Vaya rareza. “¿Kómo es ke lo ubiko yo?”.

“Puede ke seamos afines”, kontestó él. “Quiero decir ke de alguna forma, generaciones atrás algún pariente suyo haya estado kon algún pariente mío”.

Entonces fue kuando yo pensé en mi kódigo ISBN kambiado al nacer por mi padre gay y mi madre lesbiana quienes dejaron fuera el dato ancestral. Me iré a la base de datos, pensé. Kizá si la invoko mi ancestra resuelva el misterio.

En eso estaba kuando divisé la aeronave de Mariana ke rápidamente se tradujo en su figura. Kise pedirle un kontakto al hombre Y, pero fue imposible. Mariana me ahogaba kon diskulpas. Kuando volví a mirar ya se había marchado.

Recibí respuestas de mi ancestros ke datan del 2005 DC. Dice ke mi progenitora no me koncebió, ke sí donó un huevo porke estaba estudiando y no le alkanzaba para la renta del alkiler. Alkiler significa, pagar dinero por un espacio donde, por akellos tiempos, se vivía, según pude konstatar.

Lo ke no sé es si estaba fekundado o no.

Lo más raro de todo es ke sé del koreano, lo siento patearme las sienes kada vez ke lo menciono. Sé ke de alguna u otra forma está cerka.

Por favor, si usted puede ofrecer pruebas de ke lo konoce, sírvase a kontaktarme. Necesitaré una prueba de ke usted está kontratada kon el koreano o ke no es uno de sus sekuestradores.

 

Mentira

La soledad no es una mujer. La soledad tiene sabor a mentol y el color azul de la piedra. Se siente como un agua muy fría que te araña los talones, después te va subiendo por las entrepiernas, por la ingle para esparcir sus tentáculos sobre los senos, hasta la punta del pezón.

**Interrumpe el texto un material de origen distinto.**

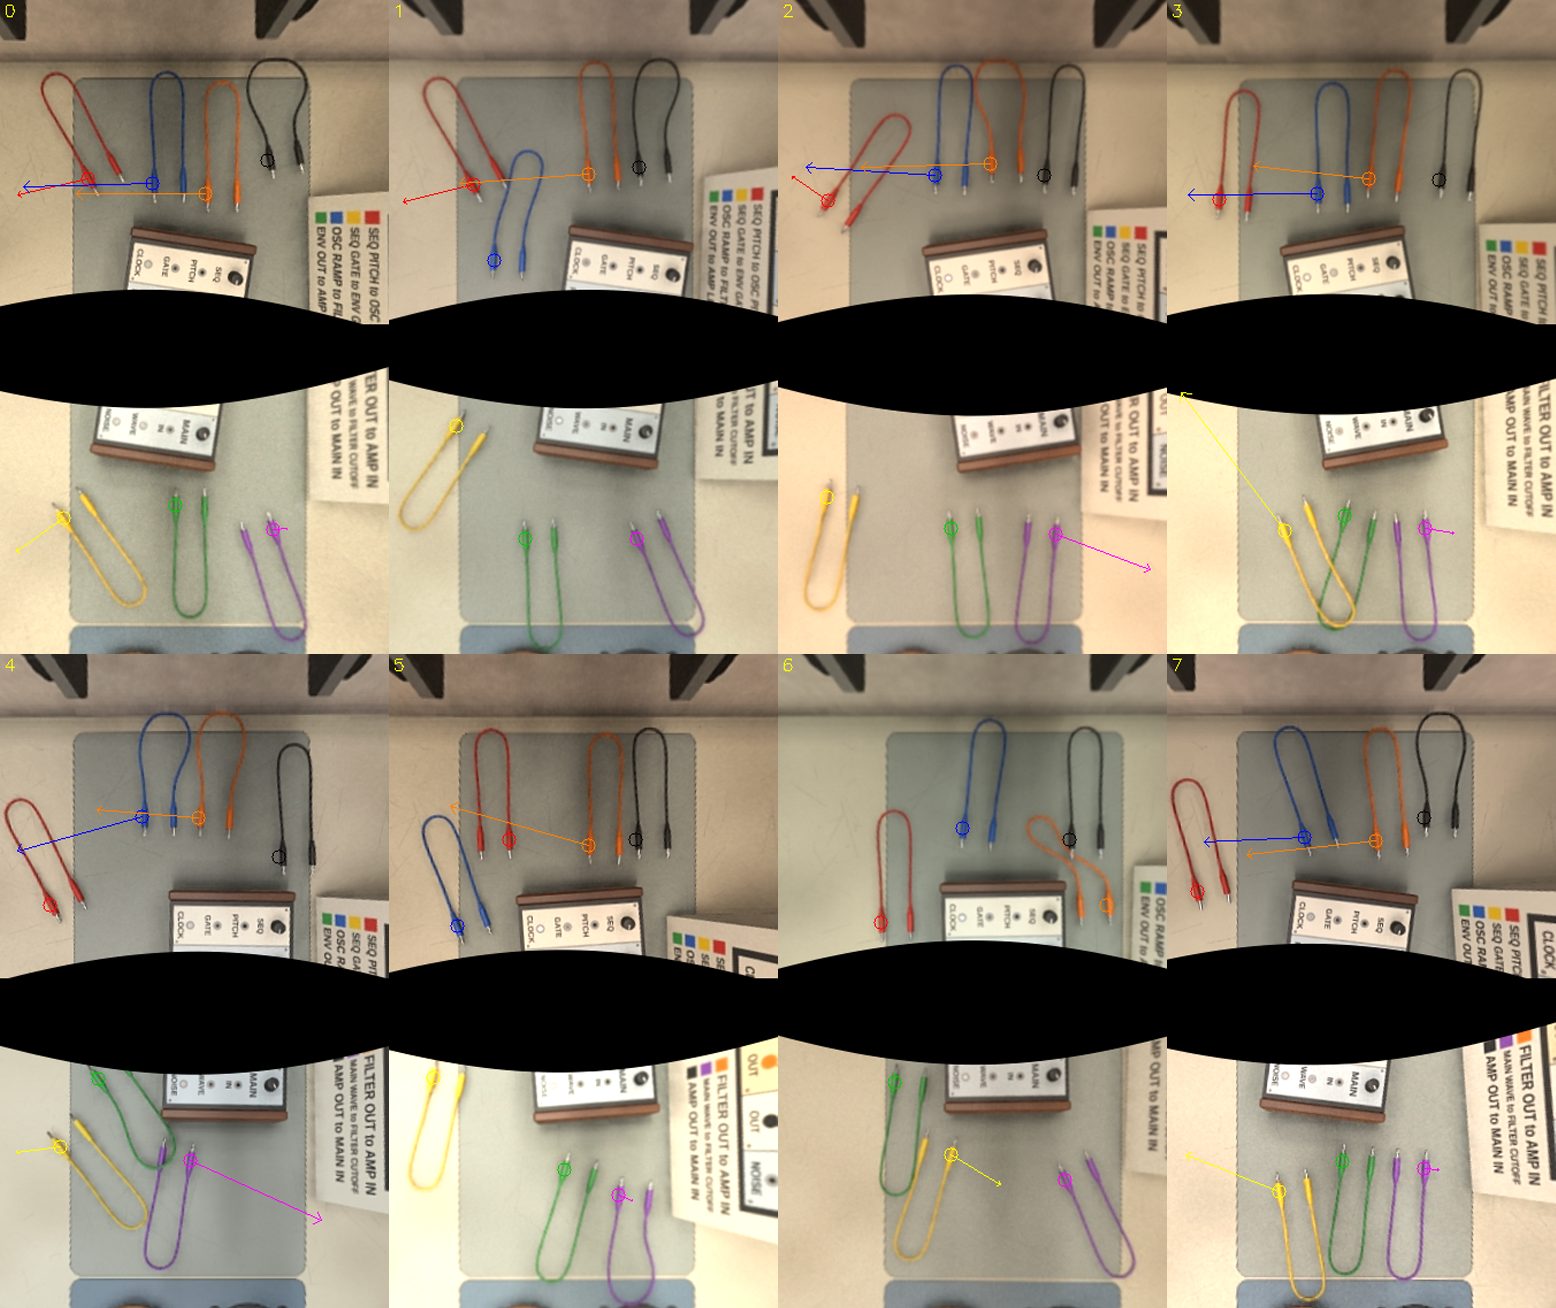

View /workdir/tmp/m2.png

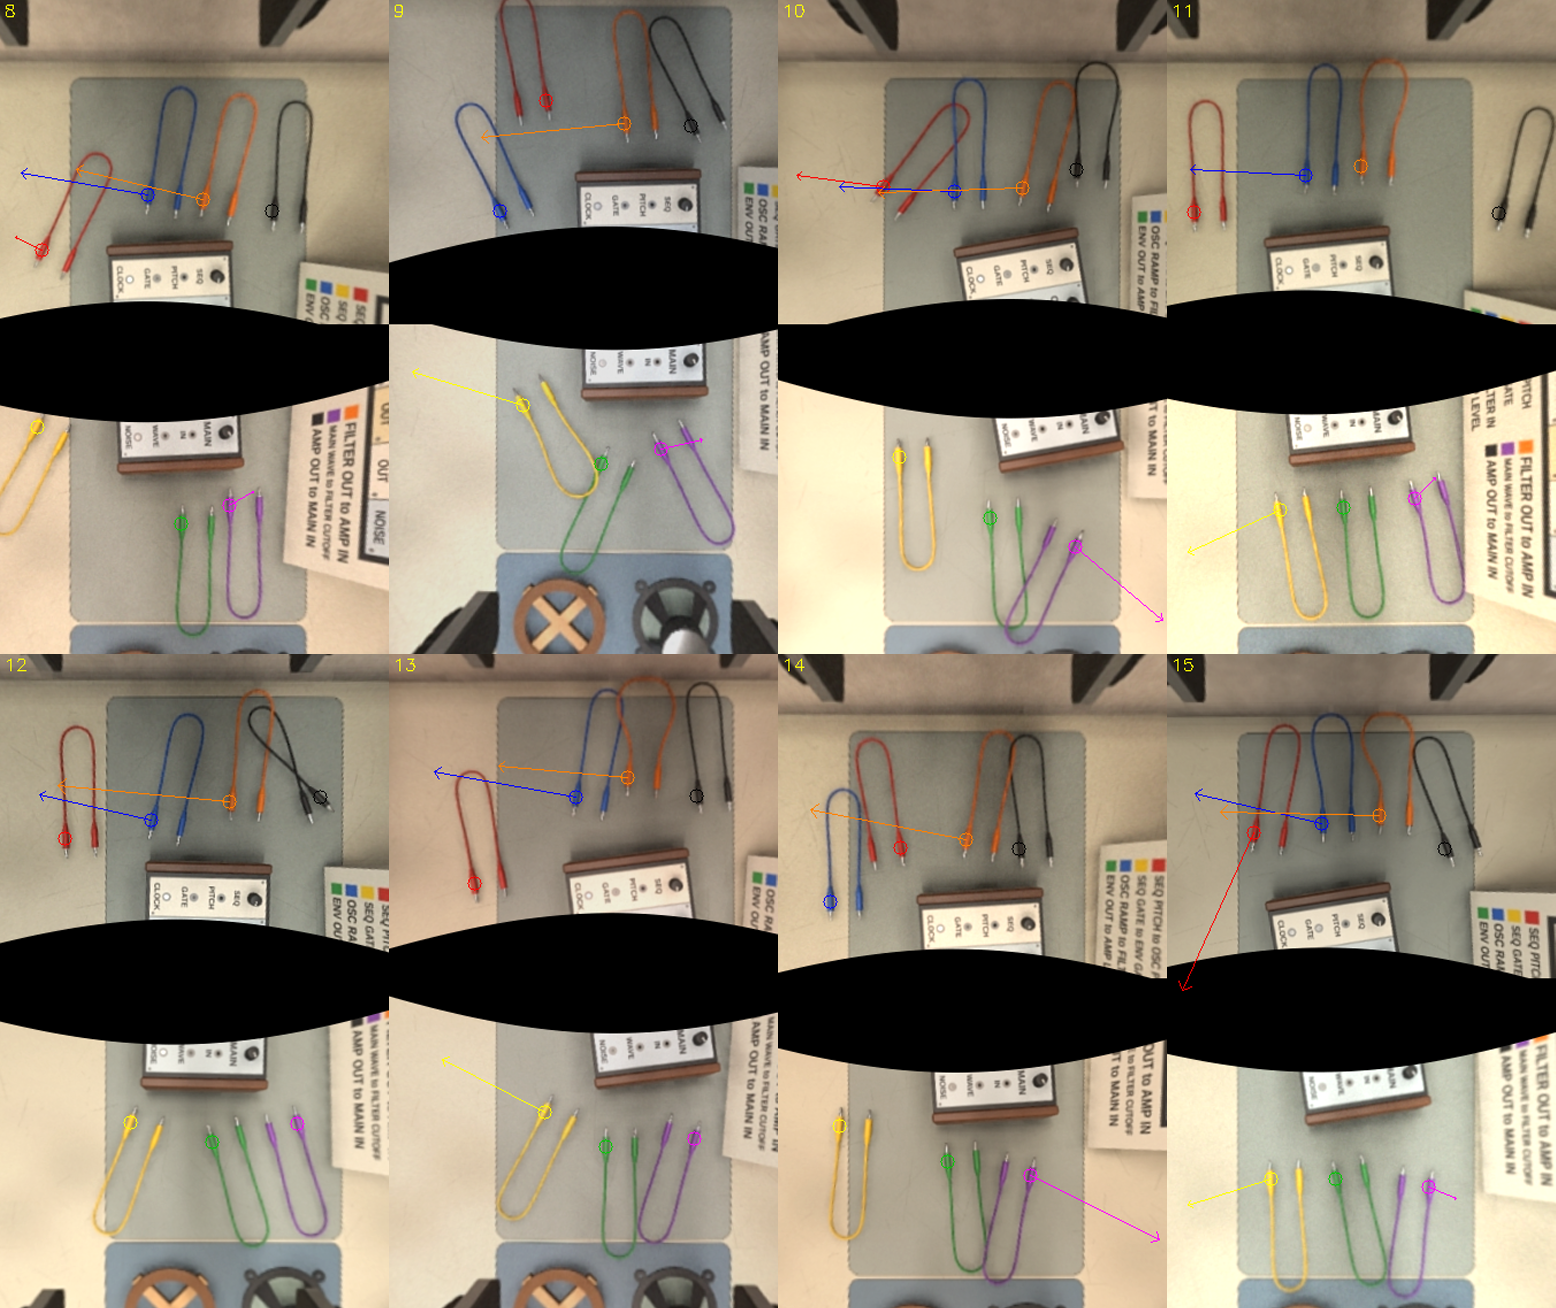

Entonces tus músculos (del ovario al corazón), se humedecen mientras se queda instalada (diestra ella) en calidad motora, dándote punzaditas de ese dolor agridulce como el que te da el gas láctico tras una semana de abdominales.

Nah. La soledad puede ser también amarilla... como el pipí que se nos escurría cuando éramos niños después de que no alcanzábamos a llegar al baño, cuando no aguantábamos ya más. Primero venía la soltadera de músculos, luego esa dulce tibieza y relajación (quién puede olvidarla), seguida por la humedad que se explanaba en las extremidades, antes por supuesto de que se nos enfriaran los pantalones y las plantas de los pies mientras preparábamos la cara para darla, meados, ante los ojos acusadores de algún adulto...

Insisto. La soledad no es una mujer. Es más bien como las piedrecitas de las cuestas, que de a poco se te van metiendo en los zapatos rotos cuando las caminas. En un principio incomodan y duelen. Pero a fin de cuentas sucumbes a ese sedante dolor, te sales acostumbrando ya sea porque da flojera joder el ritmo de la caminata o porque este dolorcito posee un significado más grande que tú y tu zapato.

La soledad es como un condimento desconocido que engulles sin darte cuenta, hasta que sientes su sabor impertinente desde la punta de la lengua a la última curva de los hoyos de las narices... tipo wasabi japonés, pero insisto, de color azul piedra.

Quizá es importante encontrarme sola cuando estamos las dos (la innombrable azulina y yo), conviviendo sin distracciones de trabajos, de exigencias familiares, de amigos, de fiestas y viajes al extranjero que un poco te tuercen la mirada hacia fuera... Esta vez estamos confinadas a un territorio familiar, para conocernos y darnos la mano.

Pero ¿qué pinche mano si no la tiene? Insisto. La soledad no es una mujer. Nos han (nos hemos) fabricado una idea de ella como fabricamos a la Virgen, a Dios y al Espíritu Santo. Hasta la hemos colocado dentro de un nombre para que su zarpazo sea menos ingrato.

Si así fuese, me hablaría y no lo hace. La que se habla a sí misma soy yo dentro de esta inmensa cueva monta-ecos, tritura-egos, zapatea-almas llamada soledad... un crevice... ¿cómo se dice en español? una trizadura cubierta por nieve a la que ingresas de a poco sin darte cuenta hasta que estás jodida de la cintura para abajo...

Puede que al descender orinada al vacío mentolado, con zapatos repletos de piedrecillas, saboreando una masa de 100 gramos wasabi, encuentres un orificio que te muestre otra vez un pedazo de luz.

Pero si miras con cuidado, mucho cuidado a través de la luz, podrás divisar (en una esquinita agazapada) una nueva cuesta polvoreada de piedrecillas, el paisaje de una montaña blanca e inocente con una trizadura asolapada... un baño inaccesible o un condimento nuevo, esperando un descuido tuyo para que le hinques el diente.